There are some common threads: there are no concerns for whether music is too experimental for audiences and they share a love for the weird and bizarre sounds. Which explains a good deal about Don’t Shy Away. Loma may not qualify for popular, they certainly qualify for alternative. The focus is on something good no matter the orthodoxy. Cross, Duszynski and Meiburg evade traditional or stylistic hang-ups by understanding the fluid nature of their partnership and the fundamental schemes of their sonic: spare and sparse arrangements. A tension strung tight, a vocal note running meter-by-meter, Loma unveil their synthetic compound of interests in electronica, folk, chamber, et al, taut yet light, vulnerable yet guarded. Is this chambertronica? Or is that just electroacoustic? And is this world beat, or can we just call it alternative folk?
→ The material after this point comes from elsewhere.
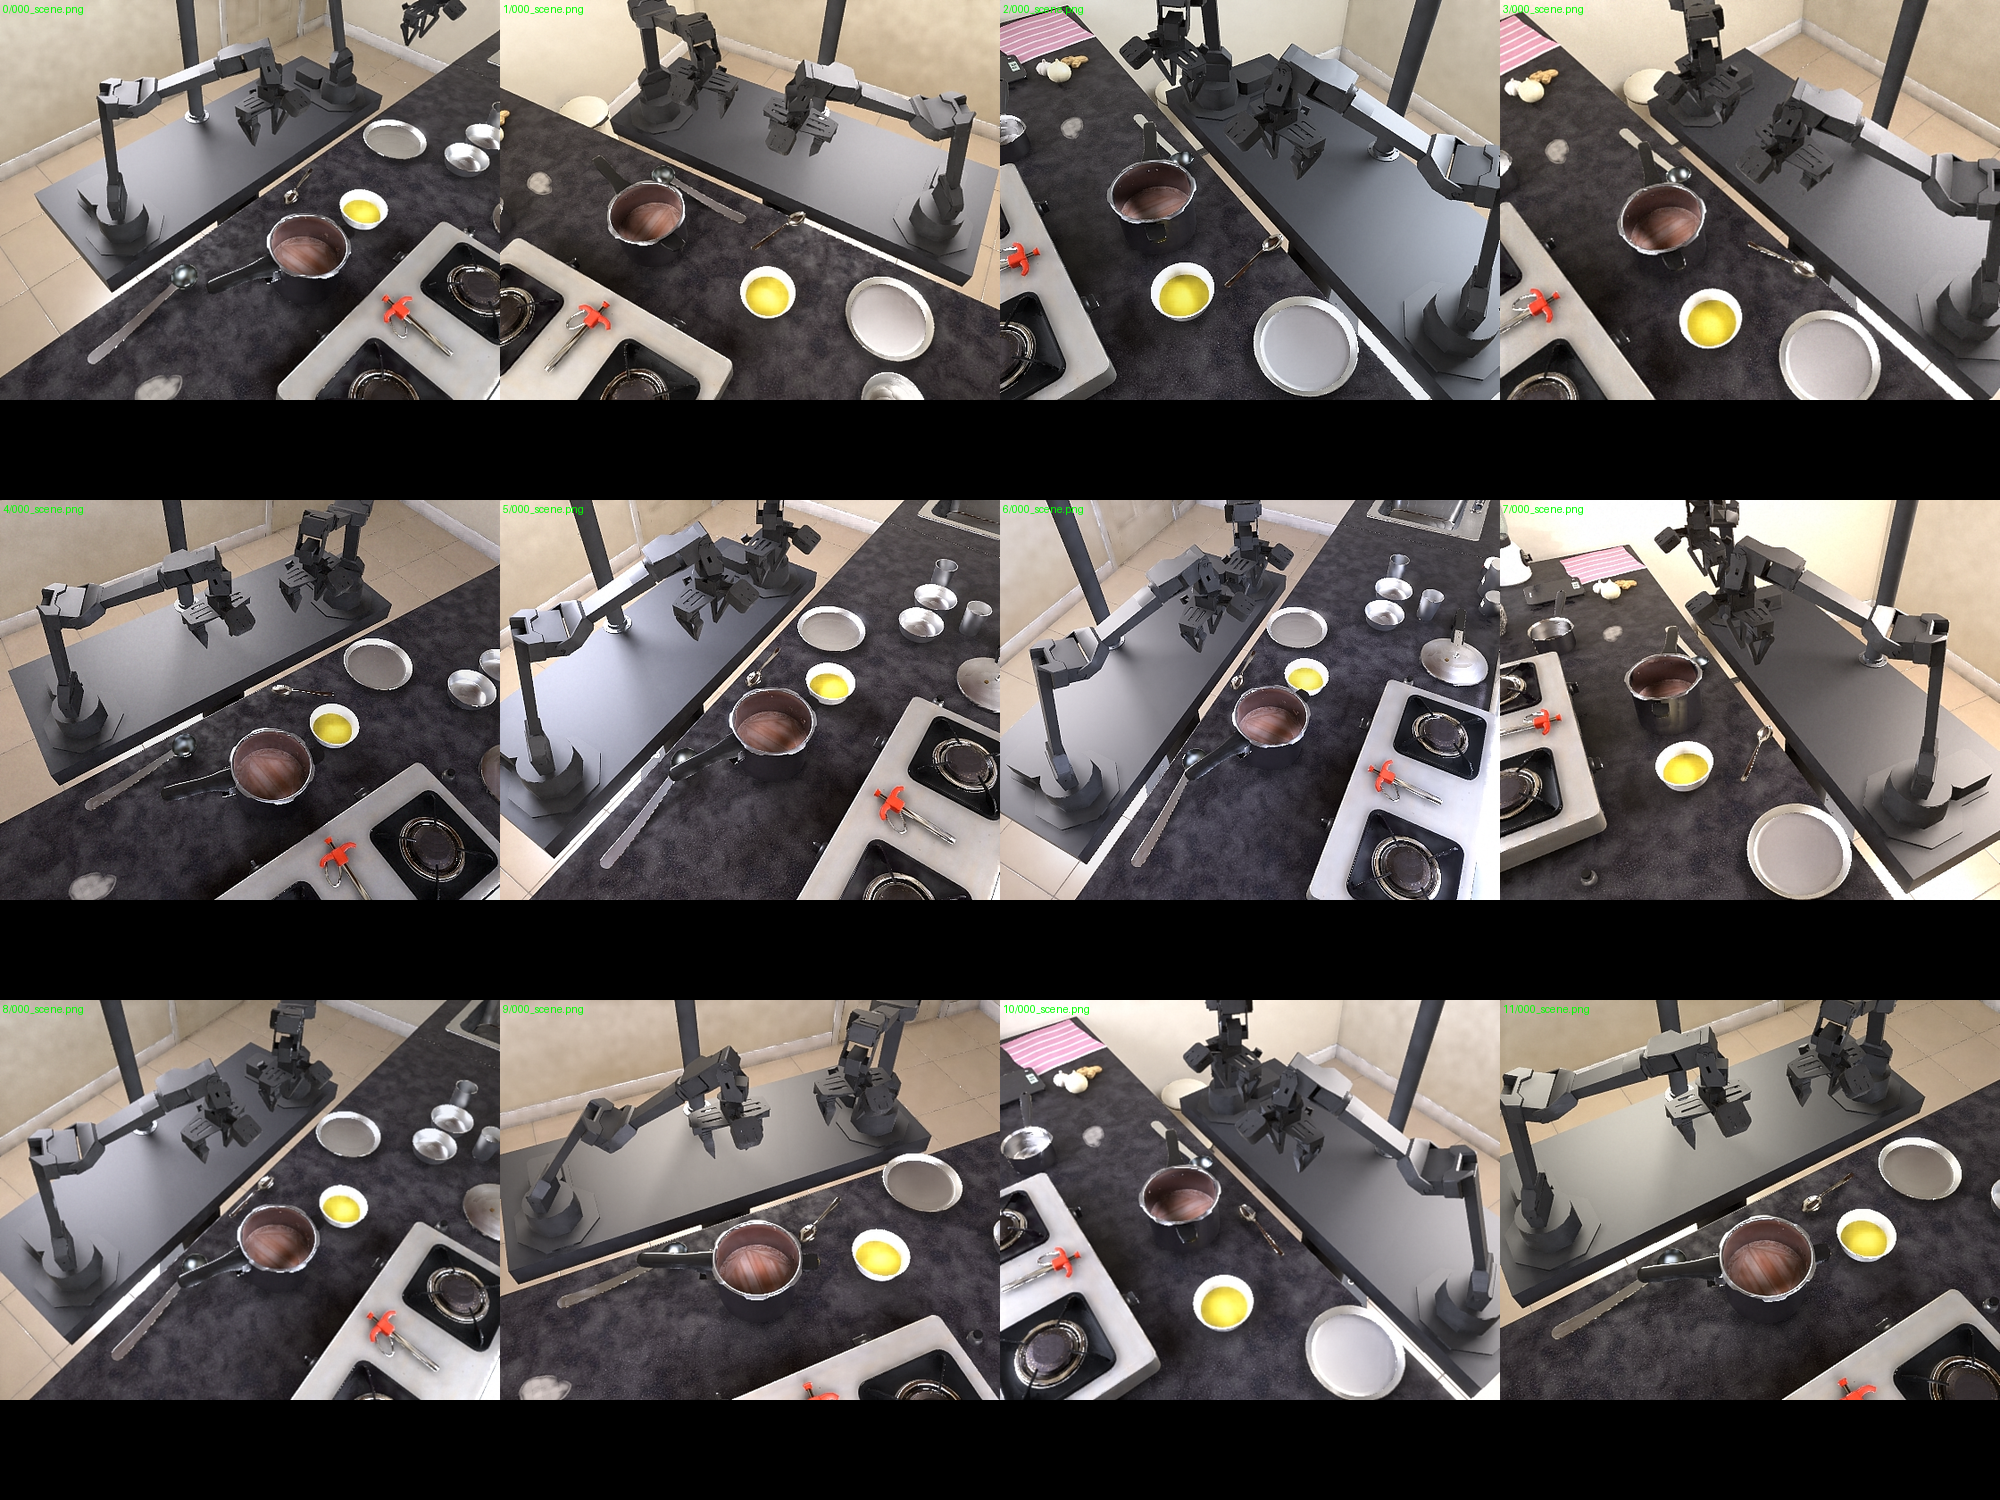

From Duszynski’s standpoint “Genre is so loosely defined in 2020, especially when all the music ever made is available to anyone at any time.”Don’t Shy Away doesn’t simply refine the theory that was the first long-player, but makes for an appendix; an essay on principles translating between whole genres and philosophies. A sort of Jeet Kune Do for the electroacoustic artist.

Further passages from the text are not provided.